Tuesday, November 18, 2014

Review of Potsdam Station by David Downing (2011, Old Street Publishing)

It’s April 1945 and three and a half years since American journalist, John Russell, fled Berlin to Sweden aided by a communist cell, leaving his partner, actress Effi Koenen, and teenage son, Paul, behind.  Russian troops are poised to take the city and Russell wants enter with them to find and protect Effi and Paul from the marauding victors, assuming they are still alive.  He travels to Moscow to try and persuade the authorities that they would benefit from a Western journalist accompanying them.  They initially decline, arresting him as a spy, but then decide to give Russell his wish as long as he carries out a mission for them - parachuting  into the edge of the devastated city with a scientist, and two NKVD minders, tasked with searching for papers related to the German atomic programme.  After surviving for so long under an assumed identity, Effi and the young orphan she’s been caring for, are hoping to see out the war, but the Gestapo seem intent on annihilating all enemies of the state before they are overthrown.  Meanwhile, Paul is fighting a desperate rear-guard action as part of the chaotic retreat to Berlin.  At eighteen he’s thoroughly disillusioned, but also desperate to avoid pointlessly sacrificing himself for a regime he despises.  Russell is not sure how he is going to locate them, especially given the bargain he’s entered into, but he feels compelled to search through the ruins and risk the desperate fighting.

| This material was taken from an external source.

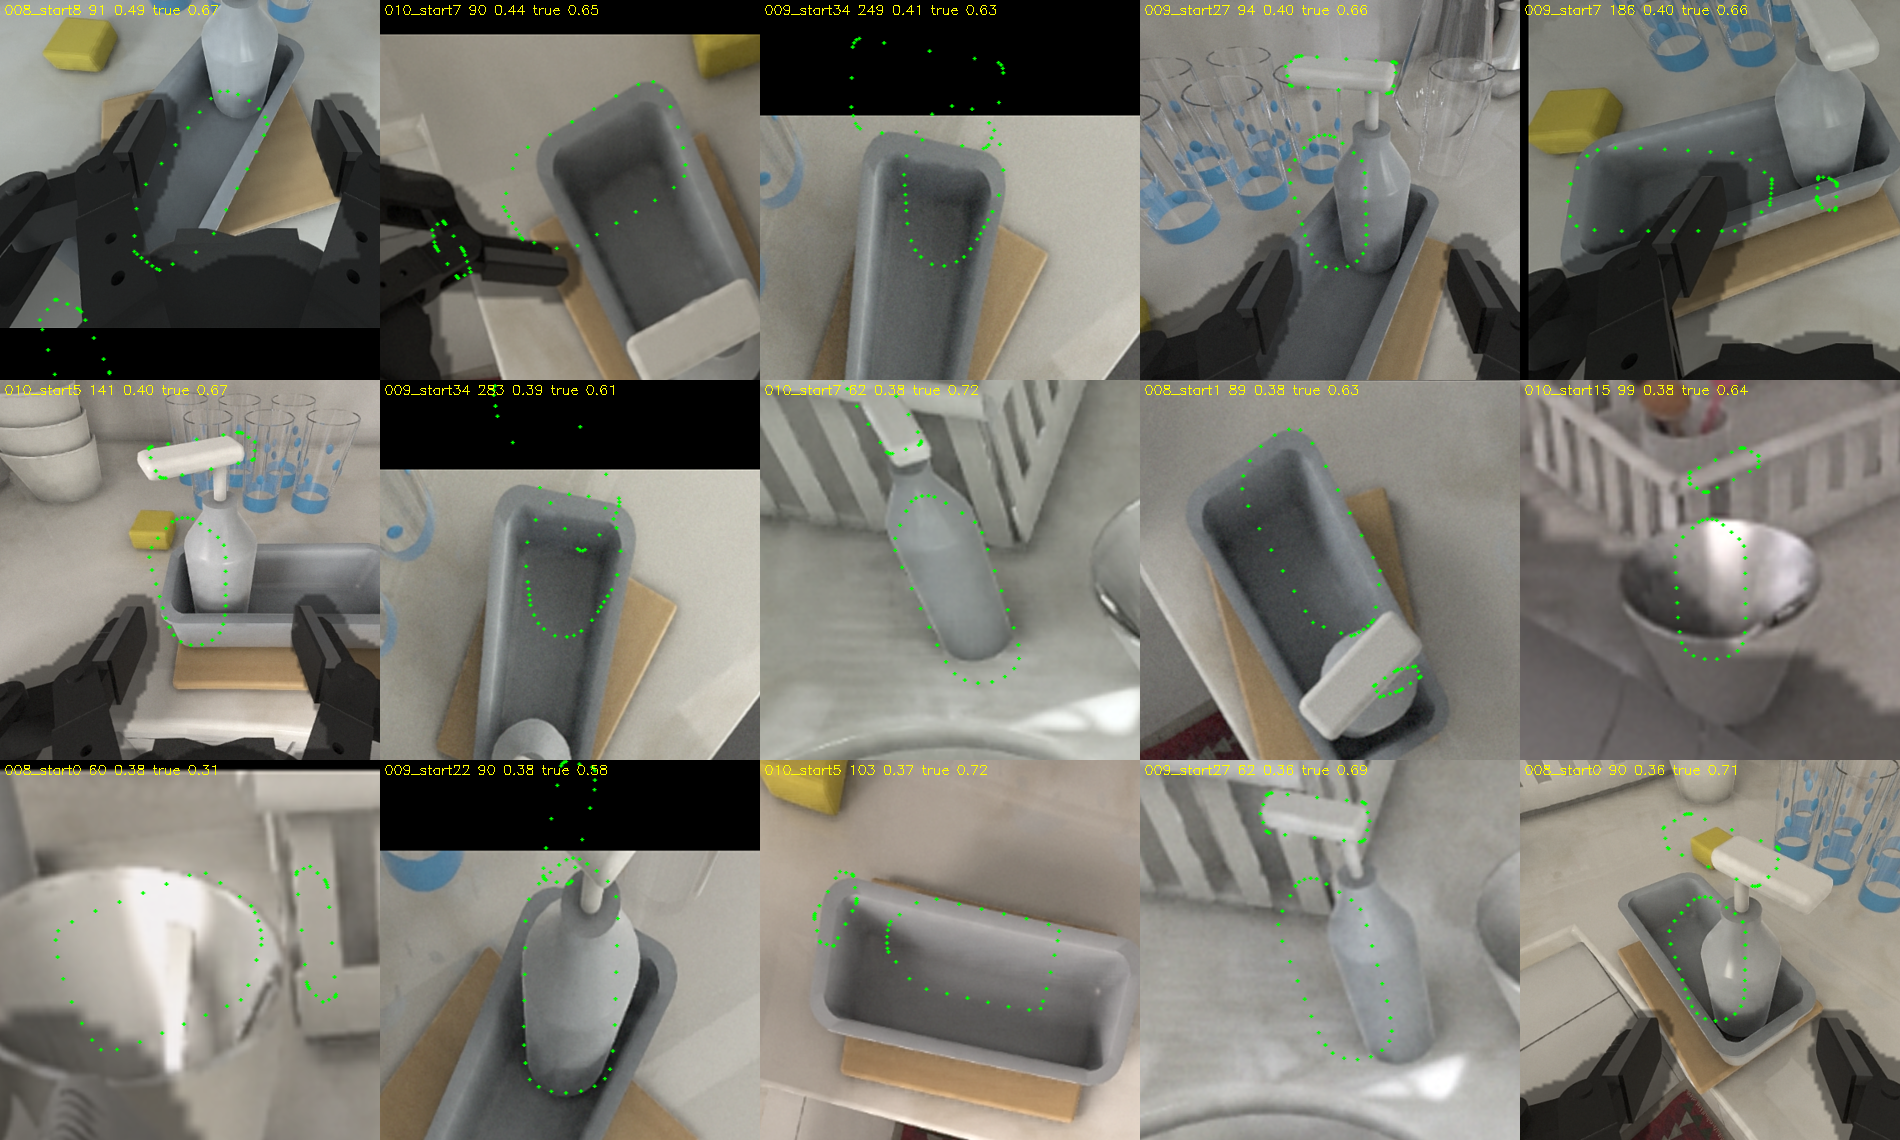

The fourth book in the John Russell/Effi Koenen series, Potsdam Station is told through three points of view: Russell, Effi and Paul, Russell’s son from his first marriage.  Each new scene switches to focus on one of three.  The result is three different views on the fall of Berlin from the perspective of foreign journalist, surviving citizen, and retreating soldier.  This is one of the strengths of the tale, along with engaging prose, nice characterisation, a very vivid sense of place and geography, interesting historic detail, a cloying atmosphere, and a visceral sense of desperation as a regime collapses under a fierce onslaught.  Nonetheless, the plot is a little far-fetched, particularly the scenario of Russell persuading the Russians to get him into the city ahead of their arrival and Effi failing to maintain her cover to the final fall.  That said, despite having a pretty good sense of how the tale would end, Downing keeps the tension high throughout.  Further, the first two books in the series were set in 1939 and the third in 1941 and in some ways it’s a shame that Downing has decided to jump forward three and a half years to 1945 for the fourth as I’m sure a compelling tale could have been inserted in that timeframe.  Overall, an interesting and entertaining read, with a main plot that’s a little fanciful but a narrative that’s compelling.